Me
refiero a la que generalmente la gente llama mantequilla. Pero en aquel tiempo
en mi pueblo no éramos tan finolis, y le
decíamos así, manteca a secas, a la que a base “mazar” natas lograban aquellas
mujeres de antaño.
Había
otra manteca que se usaba con harta frecuencia para guisar, como sustituto del
aceite racionado que nos daban. Era la
“manteca de chon”, que además, servía para freír lo que fuera menester, y como medio de
conservación de los chorizos de la matanza, pero esto es tema para otro día.
Yo
vuelvo a la manteca de vaca, a la de aquella leche que se ordeñaba a golpe de
muñeca empuñando con fuerza las tetas hinchadas para que el “chillido” sonara
con brío contra el cinc del caldero.
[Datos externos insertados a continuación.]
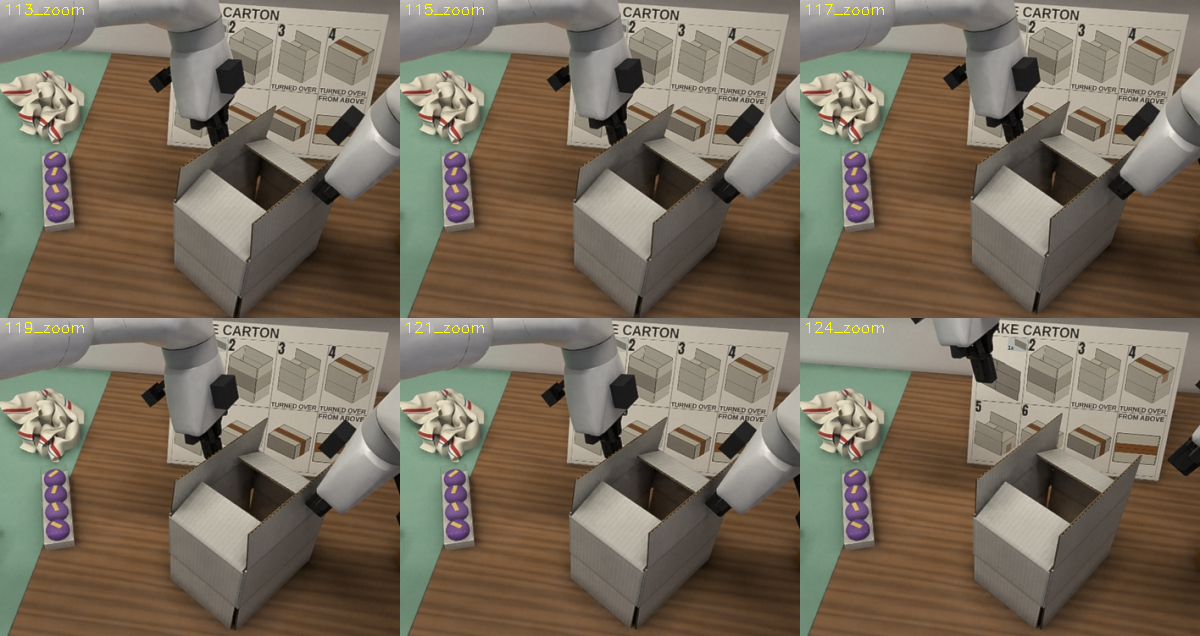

Aquella leche se ponía a hervir por
las noches, (ahora
en lugar de hervir, muchos dicen a cocer; pero dentro de mis cortas entendederas, los
líquidos puestos al fuego, hierven, no
cuecen. Cocería en todo caso un huevo, un trozo de carne, o una verdura que
metieras dentro de ellos, pero no el líquido en sí. O si no, porqué no decimos
también ponme a cocer agua, cuando la queremos hervida?) y después se dejaba
enfriar tras los cristales de la ventana
de la cocina, donde el gato no pudiera arrimarle sus bigotes,
Más
gorda que la suela de goma de una
zapatilla, era la nata que por las mañanas se recogía con la espumadera para almacenarla dentro de
la jarra de porcelana blanca. ¡Dios, que nata! Era como manjar de divinidades
puesta sobre una rebanada de pan, y un poco de azúcar por encima.
La
jarra con las natas en mi casa se guardaba dentro de una fresquera con puerta
de tela metálica tan fina, que ni el más pequeño de los mosquitos podía pasar.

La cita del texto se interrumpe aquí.